The State monopoly recognizes that 38% of users in Cuba consume more than 8 GB / 14ymedio
14ymedio, Havana, 19 June 2025 — The new data plans for web browsing of the Cuban Telecommunications Company (Etecsa), announced on Thursday — after three weeks of student protests over the price increases — the so-called ‘tarifazo‘ — imposed on May 30 — have not taken long to awaken indignation.
As explained by the state monopoly, one of them is called the Additional Plan, through which you can buy 2 gigabytes (GB) for 1,200 pesos — added to the basic 6 GB for 360 pesos and 30 days — “once a month and with a validity of 35 days.” The second, the Sector Plan, is exclusively for students and offers an additional 6 GB for 360 pesos.
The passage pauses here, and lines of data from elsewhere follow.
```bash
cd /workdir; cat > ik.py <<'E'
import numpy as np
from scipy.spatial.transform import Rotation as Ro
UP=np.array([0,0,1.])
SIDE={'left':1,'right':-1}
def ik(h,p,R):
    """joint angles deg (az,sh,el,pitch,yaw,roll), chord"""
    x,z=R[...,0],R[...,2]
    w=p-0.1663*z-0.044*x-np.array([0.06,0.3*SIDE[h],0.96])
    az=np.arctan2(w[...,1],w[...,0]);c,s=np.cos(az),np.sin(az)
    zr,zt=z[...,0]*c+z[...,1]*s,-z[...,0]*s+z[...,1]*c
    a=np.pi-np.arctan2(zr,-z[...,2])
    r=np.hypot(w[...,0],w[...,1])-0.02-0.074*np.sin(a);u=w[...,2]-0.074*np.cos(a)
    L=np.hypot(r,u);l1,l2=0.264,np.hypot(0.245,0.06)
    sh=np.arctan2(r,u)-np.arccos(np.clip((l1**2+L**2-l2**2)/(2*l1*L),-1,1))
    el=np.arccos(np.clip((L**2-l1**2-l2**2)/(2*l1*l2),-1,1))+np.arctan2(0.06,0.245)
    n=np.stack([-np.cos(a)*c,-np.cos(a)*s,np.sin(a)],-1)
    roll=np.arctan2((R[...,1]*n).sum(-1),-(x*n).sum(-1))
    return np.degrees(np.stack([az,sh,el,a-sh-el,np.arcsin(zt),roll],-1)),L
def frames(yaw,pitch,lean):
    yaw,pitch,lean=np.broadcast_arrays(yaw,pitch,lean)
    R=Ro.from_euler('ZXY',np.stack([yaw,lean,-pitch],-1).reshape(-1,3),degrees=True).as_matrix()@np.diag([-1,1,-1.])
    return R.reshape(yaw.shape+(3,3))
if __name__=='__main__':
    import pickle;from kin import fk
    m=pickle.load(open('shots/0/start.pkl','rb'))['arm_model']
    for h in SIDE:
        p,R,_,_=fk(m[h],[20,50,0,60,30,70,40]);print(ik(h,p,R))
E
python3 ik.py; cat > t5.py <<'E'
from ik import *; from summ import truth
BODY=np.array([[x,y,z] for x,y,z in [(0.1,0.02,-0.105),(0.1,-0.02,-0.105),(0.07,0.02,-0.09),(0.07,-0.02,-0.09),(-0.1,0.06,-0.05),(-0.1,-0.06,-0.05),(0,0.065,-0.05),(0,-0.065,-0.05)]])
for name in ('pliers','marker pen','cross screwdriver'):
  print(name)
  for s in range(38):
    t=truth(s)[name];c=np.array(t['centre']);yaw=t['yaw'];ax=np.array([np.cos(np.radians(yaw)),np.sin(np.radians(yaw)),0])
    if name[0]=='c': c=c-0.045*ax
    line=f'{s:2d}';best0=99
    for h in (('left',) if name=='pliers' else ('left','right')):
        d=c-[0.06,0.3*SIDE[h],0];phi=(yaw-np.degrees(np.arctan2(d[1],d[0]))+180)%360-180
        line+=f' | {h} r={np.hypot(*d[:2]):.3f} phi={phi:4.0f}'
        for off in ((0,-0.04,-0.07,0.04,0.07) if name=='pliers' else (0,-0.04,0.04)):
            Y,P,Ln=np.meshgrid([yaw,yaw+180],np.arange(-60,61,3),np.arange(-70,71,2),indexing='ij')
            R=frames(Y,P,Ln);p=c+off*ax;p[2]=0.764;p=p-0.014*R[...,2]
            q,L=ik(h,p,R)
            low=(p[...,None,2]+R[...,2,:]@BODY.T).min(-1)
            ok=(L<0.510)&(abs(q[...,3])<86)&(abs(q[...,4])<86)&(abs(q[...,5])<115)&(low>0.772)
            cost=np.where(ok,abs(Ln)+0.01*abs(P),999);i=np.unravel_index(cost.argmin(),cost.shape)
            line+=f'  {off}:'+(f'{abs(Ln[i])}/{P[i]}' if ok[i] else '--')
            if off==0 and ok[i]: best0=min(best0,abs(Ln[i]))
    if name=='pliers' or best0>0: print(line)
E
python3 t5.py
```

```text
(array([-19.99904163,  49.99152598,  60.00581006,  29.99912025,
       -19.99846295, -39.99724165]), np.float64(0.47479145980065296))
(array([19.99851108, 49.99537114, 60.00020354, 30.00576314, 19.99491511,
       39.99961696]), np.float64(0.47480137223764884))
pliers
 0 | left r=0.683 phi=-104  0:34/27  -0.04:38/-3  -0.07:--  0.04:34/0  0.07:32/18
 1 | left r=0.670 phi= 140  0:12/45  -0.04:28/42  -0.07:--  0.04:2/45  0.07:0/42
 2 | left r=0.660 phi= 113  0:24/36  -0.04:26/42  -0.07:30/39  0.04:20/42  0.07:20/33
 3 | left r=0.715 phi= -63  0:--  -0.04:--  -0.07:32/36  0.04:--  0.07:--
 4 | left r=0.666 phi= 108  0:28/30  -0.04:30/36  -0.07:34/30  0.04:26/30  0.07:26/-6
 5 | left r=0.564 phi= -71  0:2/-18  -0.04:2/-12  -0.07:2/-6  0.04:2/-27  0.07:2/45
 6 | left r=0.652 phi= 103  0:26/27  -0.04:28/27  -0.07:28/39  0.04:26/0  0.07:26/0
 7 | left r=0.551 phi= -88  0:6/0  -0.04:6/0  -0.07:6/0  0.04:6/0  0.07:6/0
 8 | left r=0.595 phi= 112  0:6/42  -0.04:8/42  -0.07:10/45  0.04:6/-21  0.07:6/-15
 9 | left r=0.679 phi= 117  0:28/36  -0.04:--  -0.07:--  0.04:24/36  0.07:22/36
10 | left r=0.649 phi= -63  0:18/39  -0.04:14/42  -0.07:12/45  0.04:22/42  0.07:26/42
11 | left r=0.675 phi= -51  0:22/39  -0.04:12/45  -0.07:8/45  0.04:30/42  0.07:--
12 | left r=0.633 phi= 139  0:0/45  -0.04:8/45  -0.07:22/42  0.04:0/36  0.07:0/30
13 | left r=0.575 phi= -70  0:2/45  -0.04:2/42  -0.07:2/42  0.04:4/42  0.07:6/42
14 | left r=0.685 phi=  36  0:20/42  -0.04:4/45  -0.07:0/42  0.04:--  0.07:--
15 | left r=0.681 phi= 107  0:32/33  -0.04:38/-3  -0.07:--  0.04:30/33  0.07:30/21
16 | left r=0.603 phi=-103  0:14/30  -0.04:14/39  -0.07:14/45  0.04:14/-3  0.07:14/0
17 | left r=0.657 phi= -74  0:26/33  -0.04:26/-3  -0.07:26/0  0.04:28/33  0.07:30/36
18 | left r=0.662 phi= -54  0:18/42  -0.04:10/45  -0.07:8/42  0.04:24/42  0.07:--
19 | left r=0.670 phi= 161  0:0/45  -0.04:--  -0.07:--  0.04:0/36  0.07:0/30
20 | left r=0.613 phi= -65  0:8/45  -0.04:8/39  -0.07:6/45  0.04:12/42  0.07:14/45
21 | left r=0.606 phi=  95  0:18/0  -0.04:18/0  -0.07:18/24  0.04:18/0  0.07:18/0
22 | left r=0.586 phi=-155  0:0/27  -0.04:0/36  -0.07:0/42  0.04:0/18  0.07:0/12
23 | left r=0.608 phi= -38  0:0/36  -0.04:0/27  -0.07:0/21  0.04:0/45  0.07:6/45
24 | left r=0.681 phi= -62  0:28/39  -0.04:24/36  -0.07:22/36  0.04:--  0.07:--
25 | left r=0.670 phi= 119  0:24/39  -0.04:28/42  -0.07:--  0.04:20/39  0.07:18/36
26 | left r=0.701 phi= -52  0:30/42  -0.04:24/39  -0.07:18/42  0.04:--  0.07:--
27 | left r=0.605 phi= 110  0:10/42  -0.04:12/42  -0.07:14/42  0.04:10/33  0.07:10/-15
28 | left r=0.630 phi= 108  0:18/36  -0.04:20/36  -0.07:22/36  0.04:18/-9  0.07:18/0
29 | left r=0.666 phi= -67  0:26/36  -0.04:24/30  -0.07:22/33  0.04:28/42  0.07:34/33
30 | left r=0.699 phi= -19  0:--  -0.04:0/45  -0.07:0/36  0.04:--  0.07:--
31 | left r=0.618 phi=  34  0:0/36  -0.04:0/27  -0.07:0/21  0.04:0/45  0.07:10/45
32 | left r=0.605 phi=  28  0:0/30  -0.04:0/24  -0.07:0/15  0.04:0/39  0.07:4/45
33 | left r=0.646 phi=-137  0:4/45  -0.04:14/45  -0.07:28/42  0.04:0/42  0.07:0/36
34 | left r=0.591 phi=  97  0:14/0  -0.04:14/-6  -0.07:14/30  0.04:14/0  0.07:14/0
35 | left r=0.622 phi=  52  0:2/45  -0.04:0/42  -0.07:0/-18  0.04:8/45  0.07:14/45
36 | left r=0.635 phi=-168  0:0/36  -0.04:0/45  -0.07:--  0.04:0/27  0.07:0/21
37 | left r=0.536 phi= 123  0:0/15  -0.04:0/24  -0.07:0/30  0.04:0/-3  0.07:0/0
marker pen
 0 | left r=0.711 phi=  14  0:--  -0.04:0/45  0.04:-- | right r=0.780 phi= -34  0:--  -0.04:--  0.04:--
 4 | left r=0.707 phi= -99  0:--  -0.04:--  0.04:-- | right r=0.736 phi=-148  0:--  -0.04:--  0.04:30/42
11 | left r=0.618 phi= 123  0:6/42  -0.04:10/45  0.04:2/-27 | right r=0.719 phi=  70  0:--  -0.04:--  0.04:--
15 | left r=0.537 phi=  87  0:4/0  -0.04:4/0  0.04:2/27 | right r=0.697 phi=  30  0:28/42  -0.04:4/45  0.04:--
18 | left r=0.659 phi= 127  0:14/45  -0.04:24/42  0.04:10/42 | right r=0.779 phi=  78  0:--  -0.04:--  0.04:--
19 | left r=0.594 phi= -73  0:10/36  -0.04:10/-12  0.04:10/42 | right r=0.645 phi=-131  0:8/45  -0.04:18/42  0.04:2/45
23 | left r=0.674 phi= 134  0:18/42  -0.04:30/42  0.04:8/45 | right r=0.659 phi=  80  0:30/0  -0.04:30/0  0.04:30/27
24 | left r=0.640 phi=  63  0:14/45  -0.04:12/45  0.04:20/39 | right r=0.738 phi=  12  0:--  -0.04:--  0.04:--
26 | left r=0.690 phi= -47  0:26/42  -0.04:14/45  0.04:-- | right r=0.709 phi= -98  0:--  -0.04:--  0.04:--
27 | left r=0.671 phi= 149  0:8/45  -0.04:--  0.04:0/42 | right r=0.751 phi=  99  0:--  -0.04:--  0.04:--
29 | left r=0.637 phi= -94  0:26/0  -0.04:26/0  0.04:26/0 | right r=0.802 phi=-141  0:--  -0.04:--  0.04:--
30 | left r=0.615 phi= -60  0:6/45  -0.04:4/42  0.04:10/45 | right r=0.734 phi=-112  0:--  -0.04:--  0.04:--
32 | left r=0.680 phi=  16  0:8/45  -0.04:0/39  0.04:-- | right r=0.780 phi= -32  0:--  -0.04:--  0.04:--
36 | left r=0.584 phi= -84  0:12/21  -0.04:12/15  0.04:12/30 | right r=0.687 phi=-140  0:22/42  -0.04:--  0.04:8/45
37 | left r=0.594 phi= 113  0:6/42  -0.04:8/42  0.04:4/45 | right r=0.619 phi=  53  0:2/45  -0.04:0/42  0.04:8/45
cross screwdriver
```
Both will be available starting this Friday.
In the report published by official media, Etecsa recognizes that 38% of users in Cuba consume more than 8 GB. They therefore apologize: “Our company is aware that there are sectors with greater consumption needs and that this Additional Plan will be insufficient for them; but in the current conditions, it is the solution that can be provided to increase the level of connectivity of our customers.”
The new rates provide for “extra” plans in dollars at a cost unpayable by the average Cuban
Likewise, they allude, without specifying it, to the discomfort caused by the prices established at the end of May: “Etecsa reiterates its commitment to the search for solutions to overcome current challenges, working hand in hand with the people, supporting education and the construction of the Cuban digital society.” The new rates provide for “extra” plans in dollars at a cost unpayable by the average Cuban: 3 GB for 3,360 pesos, 7 GB for 6,720 pesos and 15 GB for 11,760 pesos.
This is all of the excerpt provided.